Shaun Sarrett

Jacksonville Jaguars
- Title: Offensive line coach

Personal information
- Born: December 24, 1979 (age 46) Beckley, West Virginia, U.S.

Career information
- Position: Offensive guard
- High school: Woodrow Wilson (WV)
- College: Kent State

Career history
- Streetsboro High School (OH) (2004) Offensive line coach; Marshall (2005) Defensive quality control assistant; Marshall (2006–2007) Graduate assistant; Duke (2008–2011) Offensive quality control assistant; Pittsburgh Steelers (2012–2017) Offensive assistant; Pittsburgh Steelers (2018) Assistant offensive line coach; Pittsburgh Steelers (2019–2020) Offensive line coach; Los Angeles Chargers (2021–2023) Assistant offensive line coach; Minnesota Vikings (2024) Assistant offensive line coach; Jacksonville Jaguars (2025–present) Offensive line coach;

= Shaun Sarrett =

American football coach (born 1979)

Shaun Sarrett (born December 24, 1979) is an American football coach who is currently the offensive line coach for the Jacksonville Jaguars of the National Football League (NFL). He previously served as the assistant offensive line coach for the Minnesota Vikings of the National Football League (NFL), the assistant coach for Marshall and Duke before joining the Steelers as an offensive assistant in 2012. He played college football at Kent State.

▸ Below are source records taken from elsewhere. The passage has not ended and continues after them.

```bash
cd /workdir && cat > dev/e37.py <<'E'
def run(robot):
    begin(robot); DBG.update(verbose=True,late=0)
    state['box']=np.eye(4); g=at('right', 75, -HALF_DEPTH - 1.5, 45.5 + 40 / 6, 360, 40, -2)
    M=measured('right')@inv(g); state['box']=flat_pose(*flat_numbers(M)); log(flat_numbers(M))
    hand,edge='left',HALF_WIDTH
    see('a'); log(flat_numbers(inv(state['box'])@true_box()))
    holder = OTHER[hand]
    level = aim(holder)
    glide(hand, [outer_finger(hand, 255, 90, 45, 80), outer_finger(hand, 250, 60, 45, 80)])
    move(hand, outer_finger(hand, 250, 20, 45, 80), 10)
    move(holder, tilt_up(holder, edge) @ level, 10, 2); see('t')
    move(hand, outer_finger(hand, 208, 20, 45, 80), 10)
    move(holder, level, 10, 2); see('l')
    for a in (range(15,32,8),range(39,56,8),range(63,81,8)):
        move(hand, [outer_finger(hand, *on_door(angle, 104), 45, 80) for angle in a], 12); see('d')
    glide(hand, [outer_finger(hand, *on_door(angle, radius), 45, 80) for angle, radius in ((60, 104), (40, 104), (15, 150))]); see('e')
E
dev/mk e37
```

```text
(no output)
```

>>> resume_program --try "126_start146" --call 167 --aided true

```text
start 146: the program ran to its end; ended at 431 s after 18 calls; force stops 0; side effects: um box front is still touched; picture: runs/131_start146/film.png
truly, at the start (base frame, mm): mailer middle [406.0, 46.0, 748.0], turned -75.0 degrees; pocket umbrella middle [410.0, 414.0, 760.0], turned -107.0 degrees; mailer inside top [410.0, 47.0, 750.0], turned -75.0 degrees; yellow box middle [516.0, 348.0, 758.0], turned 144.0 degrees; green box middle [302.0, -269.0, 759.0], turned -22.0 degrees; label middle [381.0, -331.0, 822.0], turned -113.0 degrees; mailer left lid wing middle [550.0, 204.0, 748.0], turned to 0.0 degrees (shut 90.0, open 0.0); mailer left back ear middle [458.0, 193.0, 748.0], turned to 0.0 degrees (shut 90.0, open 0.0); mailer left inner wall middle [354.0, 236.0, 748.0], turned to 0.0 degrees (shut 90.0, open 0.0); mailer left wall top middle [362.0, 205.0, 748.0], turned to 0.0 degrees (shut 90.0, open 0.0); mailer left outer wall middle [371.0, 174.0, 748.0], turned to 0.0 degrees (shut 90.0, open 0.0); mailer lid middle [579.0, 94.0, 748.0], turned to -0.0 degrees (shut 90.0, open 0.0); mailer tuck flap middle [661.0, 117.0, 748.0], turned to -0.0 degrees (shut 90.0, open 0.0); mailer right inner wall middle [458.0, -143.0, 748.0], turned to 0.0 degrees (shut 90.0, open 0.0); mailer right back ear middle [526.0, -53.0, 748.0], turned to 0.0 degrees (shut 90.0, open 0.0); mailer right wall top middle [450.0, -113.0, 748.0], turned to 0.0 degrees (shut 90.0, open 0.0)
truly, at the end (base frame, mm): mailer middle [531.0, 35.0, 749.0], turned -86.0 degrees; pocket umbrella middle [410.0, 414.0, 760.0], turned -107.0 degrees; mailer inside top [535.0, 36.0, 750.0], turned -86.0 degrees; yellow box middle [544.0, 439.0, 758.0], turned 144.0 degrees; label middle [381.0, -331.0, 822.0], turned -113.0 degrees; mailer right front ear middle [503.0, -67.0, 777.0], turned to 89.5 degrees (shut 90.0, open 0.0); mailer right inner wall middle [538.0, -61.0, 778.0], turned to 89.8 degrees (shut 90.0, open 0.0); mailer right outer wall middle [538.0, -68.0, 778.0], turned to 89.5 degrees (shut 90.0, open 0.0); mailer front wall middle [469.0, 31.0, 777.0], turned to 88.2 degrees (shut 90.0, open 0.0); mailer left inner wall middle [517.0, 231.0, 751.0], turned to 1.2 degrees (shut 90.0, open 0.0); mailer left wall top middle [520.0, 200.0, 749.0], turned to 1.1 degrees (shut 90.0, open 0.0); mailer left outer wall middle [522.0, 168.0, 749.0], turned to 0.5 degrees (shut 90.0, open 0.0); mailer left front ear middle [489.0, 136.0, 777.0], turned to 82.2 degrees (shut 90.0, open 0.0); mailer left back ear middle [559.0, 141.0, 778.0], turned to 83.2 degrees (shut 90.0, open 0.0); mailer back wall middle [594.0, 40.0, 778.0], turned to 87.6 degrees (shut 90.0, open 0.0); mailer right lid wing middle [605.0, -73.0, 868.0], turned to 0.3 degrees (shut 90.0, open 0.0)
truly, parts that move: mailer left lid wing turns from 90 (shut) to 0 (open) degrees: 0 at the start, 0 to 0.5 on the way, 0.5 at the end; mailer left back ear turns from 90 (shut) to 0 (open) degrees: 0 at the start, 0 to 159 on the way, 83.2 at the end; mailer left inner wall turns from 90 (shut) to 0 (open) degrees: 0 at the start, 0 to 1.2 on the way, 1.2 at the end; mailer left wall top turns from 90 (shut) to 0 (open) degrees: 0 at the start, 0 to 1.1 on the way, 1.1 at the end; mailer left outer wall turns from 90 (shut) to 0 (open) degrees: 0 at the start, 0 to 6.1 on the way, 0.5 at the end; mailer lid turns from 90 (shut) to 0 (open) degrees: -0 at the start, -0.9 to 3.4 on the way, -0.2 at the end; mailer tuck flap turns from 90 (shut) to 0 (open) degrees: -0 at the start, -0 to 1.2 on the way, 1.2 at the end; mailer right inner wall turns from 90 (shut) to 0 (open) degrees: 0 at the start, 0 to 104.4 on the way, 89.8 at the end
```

== Personal life and playing career ==
A native of Beckley, West Virginia, Sarrett played guard at Kent State University. He earned the nickname "Sweet Feet" after a teammate at Kent State noticed that his footwork was above average. He graduated from Kent State in 2004 with a degree in health education.

== Coaching career ==
After his playing career at Kent State, Sarrett received no offers to play pro football, so he decided to pursue a coaching career. He began at Streetsboro High School, a high school less than seven miles away from Kent State coaching the offensive and defensive line as well as the co-strength coach. He spent one season in that role before joining the coaching staff at Marshall in 2005, working with the defensive line as the defensive quality control and graduate assistant before switching to a graduate assistant on offense in 2006. He was hired to work at Duke in 2008 on David Cutcliffe's staff as an offensive quality control working with the offensive line.

Sarrett was hired by the Pittsburgh Steelers in 2012 as an offensive assistant. He was hired by Steelers head coach Mike Tomlin after his interview where former Kent State teammate and Steelers linebacker James Harrison recognized him and asked "What are you doing here, Sweet Feet?". He was promoted to assistant offensive line coach in 2018, and offensive line coach in 2019 after Mike Munchak left to join the Denver Broncos coaching staff. Sarrett's contract was not renewed after the 2020 season.